AUD/USD drops to 0.6650, down 0.25% on a day, as traders position themselves for the US inflation data during early Tuesday. The quote’s latest weakness could also be linked to the market’s fears surrounding China and Russia, as well as downbeat data from Australia. That said, the Aussie pair rose the most since early February on the previous day amid broad-based US Dollar weakness.

National Australia Bank’s (NAB) sentiment indices for February marked downbeat figures and allowed the AUD/USD bulls to take a breather. It should be noted that the NAB Business Conditions dropped to 17 from 18, versus 21 market forecasts, whereas the NAB Business Confidence nosedived to -4.0 compared to 0.0% analysts’ estimates and 6.0% prior.

Elsewhere, US Treasury bond yields print mild gains after falling heavily the previous day. On the same line is the latest minor upside by the S&P 500 Futures. With this, the US 10-year Treasury bond yields seesaw around 3.56%, after bouncing off the monthly bottom of 3.418%, whereas the two-year counterpart bounces off the lowest levels since September 2022 to print mild gains of around 4.05% by the press time.

Apart from the market positioning and NAB data, the AUD/USD traders may also have traced the US inflation expectations to rally the previous day, before marking the latest loss. That said, the US inflation expectations per the 10-year and 5-year breakeven inflation rates from the St. Louis Federal Reserve (FRED) dropped to the lowest levels since early February. In doing so, the inflation precursors dropped for the consecutive fifth and sixth days for the five-year and 10-year gauges respectively.

Above all, the recent rebound in the US Treasury bond yields allowed the AUD/USD pair to consolidate the gains marked due to the US banking regulators’ defense of the Silicon Valley Bank (SVB) and the Signature Bank.

Even so, the blow to the Federal Reserve (Fed) bets seems to challenge the AUD/USD bears ahead of the key US Consumer Price Index (CPI) data for February. As per the latest updates from Reuters, the US Fed Fund Futures have priced in a 69% chance of a 25-bps hike at next week's Fed policy meeting, with a more than 30% probability of a pause. The market last week was poised for a 50-bps increase prior to the SVB collapse, reported Reuters. On the same line could be the CME as it mentioned, “Traders see 33% chance Fed holds rates this month, market pricing shows rate cuts expected as early as June.”

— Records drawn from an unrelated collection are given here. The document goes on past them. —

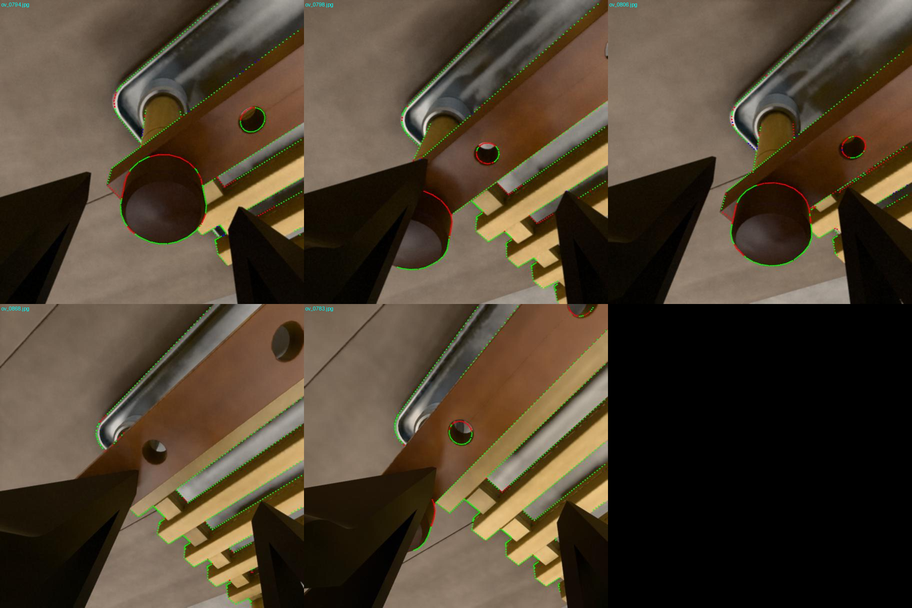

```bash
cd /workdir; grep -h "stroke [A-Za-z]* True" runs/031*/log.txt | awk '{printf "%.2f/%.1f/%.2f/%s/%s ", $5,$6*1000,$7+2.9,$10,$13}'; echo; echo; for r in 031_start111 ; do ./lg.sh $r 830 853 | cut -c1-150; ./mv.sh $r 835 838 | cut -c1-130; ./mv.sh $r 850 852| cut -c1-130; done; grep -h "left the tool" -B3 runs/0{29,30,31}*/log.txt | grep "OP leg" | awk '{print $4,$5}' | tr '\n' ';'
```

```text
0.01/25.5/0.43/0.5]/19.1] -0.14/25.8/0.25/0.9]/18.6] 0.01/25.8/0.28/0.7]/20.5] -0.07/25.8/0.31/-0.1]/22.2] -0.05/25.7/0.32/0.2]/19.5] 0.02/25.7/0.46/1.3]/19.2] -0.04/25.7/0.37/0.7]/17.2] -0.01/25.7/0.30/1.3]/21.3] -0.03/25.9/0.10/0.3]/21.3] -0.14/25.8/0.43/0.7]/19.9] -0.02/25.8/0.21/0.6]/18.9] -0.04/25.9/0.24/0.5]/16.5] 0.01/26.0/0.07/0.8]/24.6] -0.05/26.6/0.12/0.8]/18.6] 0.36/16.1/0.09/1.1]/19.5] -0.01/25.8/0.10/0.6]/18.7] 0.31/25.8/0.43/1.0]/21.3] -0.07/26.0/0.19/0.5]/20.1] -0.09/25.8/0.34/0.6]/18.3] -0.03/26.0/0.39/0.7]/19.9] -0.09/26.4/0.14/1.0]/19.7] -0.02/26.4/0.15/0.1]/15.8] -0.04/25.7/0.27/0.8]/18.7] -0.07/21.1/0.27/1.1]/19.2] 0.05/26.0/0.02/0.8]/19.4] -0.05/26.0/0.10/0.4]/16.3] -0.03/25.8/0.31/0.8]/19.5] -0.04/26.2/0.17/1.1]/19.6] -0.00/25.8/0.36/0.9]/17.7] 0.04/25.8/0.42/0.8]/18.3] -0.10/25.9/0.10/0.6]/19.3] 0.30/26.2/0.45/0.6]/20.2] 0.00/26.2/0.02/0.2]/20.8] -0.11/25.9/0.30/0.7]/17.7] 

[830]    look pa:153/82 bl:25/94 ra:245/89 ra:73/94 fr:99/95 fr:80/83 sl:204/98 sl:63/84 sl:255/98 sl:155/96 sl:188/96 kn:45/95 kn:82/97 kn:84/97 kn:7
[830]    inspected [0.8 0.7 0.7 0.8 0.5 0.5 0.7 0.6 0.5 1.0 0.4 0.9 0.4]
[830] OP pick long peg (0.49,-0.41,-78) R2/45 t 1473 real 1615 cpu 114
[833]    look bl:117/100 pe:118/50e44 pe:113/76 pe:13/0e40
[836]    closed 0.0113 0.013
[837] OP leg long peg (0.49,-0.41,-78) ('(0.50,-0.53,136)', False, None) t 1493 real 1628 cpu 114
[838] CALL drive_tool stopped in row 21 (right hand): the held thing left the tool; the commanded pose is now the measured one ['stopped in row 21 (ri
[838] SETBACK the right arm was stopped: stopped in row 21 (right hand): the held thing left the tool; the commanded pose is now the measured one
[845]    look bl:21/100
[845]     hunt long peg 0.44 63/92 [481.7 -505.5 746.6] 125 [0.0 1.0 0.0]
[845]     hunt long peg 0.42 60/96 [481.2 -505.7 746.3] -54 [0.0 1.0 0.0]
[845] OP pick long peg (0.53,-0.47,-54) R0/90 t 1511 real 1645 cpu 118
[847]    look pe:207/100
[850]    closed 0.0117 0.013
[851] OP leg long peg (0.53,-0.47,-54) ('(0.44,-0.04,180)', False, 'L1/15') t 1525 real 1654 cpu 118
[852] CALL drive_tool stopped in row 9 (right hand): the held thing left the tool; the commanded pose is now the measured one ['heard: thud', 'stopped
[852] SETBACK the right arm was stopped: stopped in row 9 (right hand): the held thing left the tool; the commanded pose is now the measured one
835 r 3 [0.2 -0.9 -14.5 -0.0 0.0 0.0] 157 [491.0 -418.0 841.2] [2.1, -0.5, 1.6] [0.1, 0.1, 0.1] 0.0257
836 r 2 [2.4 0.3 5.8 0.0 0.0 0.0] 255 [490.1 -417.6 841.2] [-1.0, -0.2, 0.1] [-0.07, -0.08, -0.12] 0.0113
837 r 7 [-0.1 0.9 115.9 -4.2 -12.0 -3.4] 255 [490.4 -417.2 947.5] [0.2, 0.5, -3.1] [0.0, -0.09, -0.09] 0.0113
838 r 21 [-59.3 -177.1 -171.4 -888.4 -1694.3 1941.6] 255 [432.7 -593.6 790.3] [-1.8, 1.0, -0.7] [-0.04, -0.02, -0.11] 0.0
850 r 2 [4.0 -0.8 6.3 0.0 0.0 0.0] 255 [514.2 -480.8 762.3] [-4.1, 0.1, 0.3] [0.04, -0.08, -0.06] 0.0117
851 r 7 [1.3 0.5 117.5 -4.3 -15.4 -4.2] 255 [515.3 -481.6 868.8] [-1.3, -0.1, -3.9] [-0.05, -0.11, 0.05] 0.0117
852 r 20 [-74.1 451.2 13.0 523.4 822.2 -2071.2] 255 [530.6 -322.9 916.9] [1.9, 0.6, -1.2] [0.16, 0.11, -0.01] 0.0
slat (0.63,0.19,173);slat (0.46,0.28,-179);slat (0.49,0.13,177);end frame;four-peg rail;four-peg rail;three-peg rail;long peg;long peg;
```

Looking ahead, the US CPI will be important for intraday directions but major attention should be given to the risk catalysts and the yields. That said, the US CPI is likely to ease to 6.0% YoY versus 6.4% prior while CPI ex Food & Energy may slide to 5.5% YoY from 5.6% prior.

Technical analysis

Failure to cross a five-week-old descending resistance line, around 0.6700 by the press time, directs AUD/USD bears towards the monthly low of near 0.6565.